- Date: 21 – 27 July
- Edition: 3rd
- Surface: Hard
- Location: Bloomfield Hills, Michigan, United States

Champions

Singles
- Mark Lajal

Doubles
- Hsu Yu-hsiou / Huang Tsung-hao
- ← 2024 · Cranbrook Tennis Classic · 2026 →

= 2025 Cranbrook Tennis Classic =

The 2025 Cranbrook Tennis Classic was a professional tennis tournament played on hardcourts. It was the third edition of the tournament which was part of the 2025 ATP Challenger Tour. It took place in Bloomfield Hills, Michigan, United States between July 21 and July 27, 2025.

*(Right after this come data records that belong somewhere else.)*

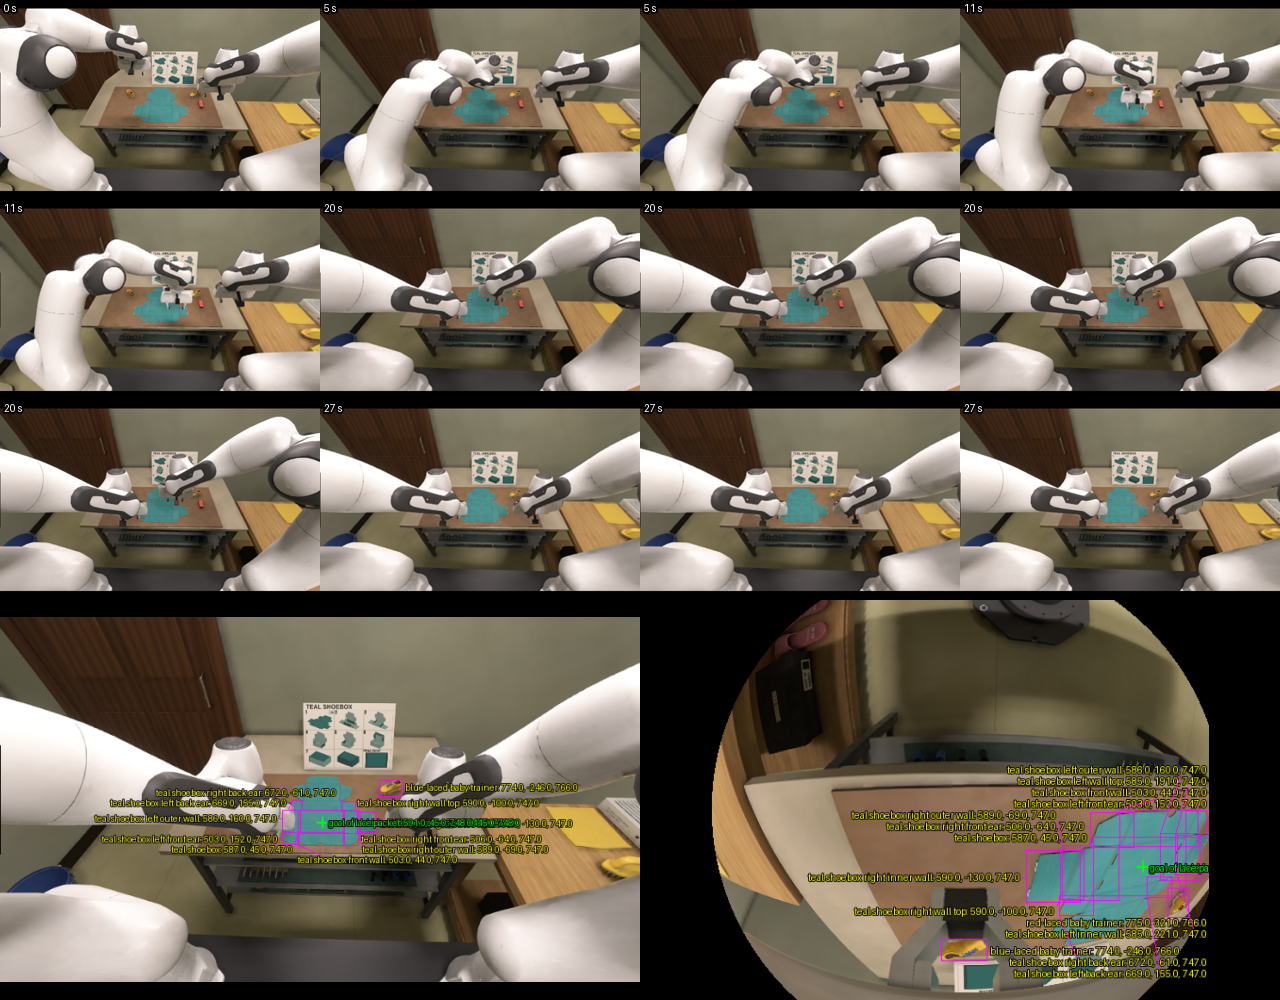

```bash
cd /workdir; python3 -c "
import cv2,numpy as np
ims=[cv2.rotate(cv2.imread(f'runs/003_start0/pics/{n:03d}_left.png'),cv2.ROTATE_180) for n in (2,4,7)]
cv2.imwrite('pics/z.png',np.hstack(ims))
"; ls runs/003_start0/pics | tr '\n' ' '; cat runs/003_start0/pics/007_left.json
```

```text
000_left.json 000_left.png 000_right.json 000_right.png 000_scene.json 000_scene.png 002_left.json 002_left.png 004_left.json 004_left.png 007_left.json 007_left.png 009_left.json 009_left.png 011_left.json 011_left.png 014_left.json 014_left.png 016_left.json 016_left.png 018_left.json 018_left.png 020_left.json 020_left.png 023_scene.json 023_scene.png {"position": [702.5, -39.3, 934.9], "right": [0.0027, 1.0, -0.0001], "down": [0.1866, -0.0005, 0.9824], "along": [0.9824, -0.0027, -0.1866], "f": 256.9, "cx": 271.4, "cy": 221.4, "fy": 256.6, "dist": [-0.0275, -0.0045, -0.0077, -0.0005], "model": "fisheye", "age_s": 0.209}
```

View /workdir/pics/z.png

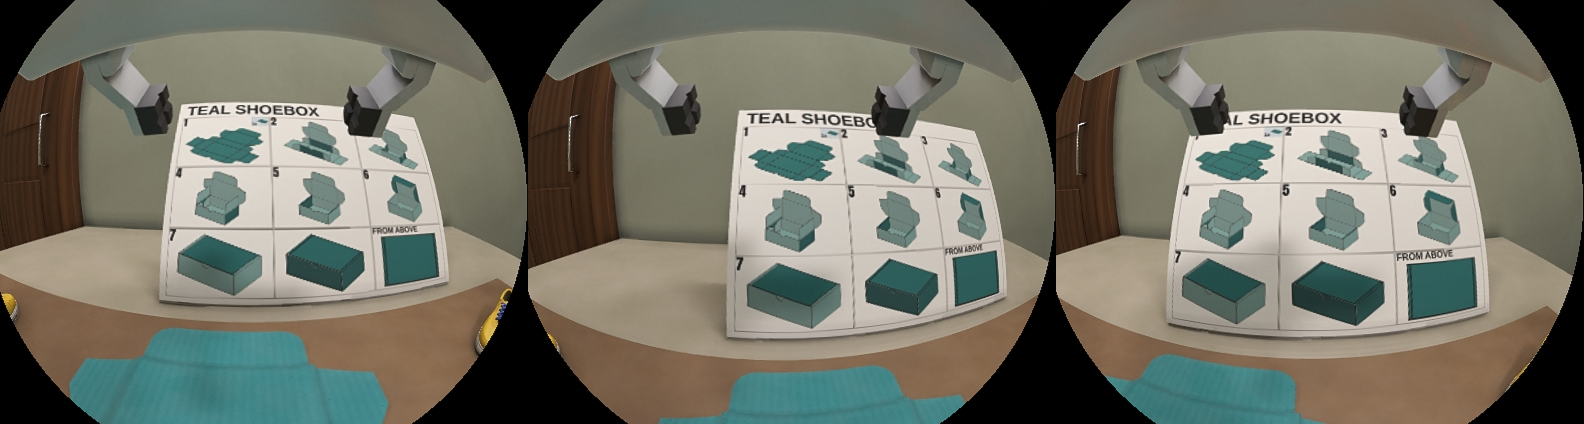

==Singles main-draw entrants==

===Seeds===

| Country | Player | Rank^{1} | Seed |
|---|---|---|---|
| USA | Nishesh Basavareddy | 111 | 1 |
| JPN | Shintaro Mochizuki | 125 | 2 |
| BEL | Alexander Blockx | 128 | 3 |
| USA | Christopher Eubanks | 130 | 4 |
| USA | Eliot Spizzirri | 132 | 5 |
| DEN | August Holmgren | 146 | 6 |
| AUS | Li Tu | 160 | 7 |
| LBN | Hady Habib | 172 | 8 |

- ^{1} Rankings are as of July 14, 2025.

===Other entrants===
The following players received wildcards into the singles main draw:
- USA Nicolas Ian Kotzen
- USA Andres Martin
- USA Michael Zheng

The following players received entry into the singles main draw through the Next Gen Accelerator programme:
- JPN Rei Sakamoto
- CHN Zhou Yi

The following player received entry into the singles main draw as an alternate:
- COL Nicolás Mejía

The following players received entry from the qualifying draw:
- GBR Arthur Fery
- TPE Huang Tsung-hao
- USA Garrett Johns
- USA Patrick Maloney
- USA Aidan Mayo
- TPE Wu Tung-lin

==Champions==

===Singles===

- EST Mark Lajal def. USA Andres Martin 6–7^{(7–9)}, 7–5, 7–6^{(11–9)}.

===Doubles===

- TPE Hsu Yu-hsiou / TPE Huang Tsung-hao def. USA Theodore Winegar / USA Michael Zheng 4–6, 6–3, [11–9].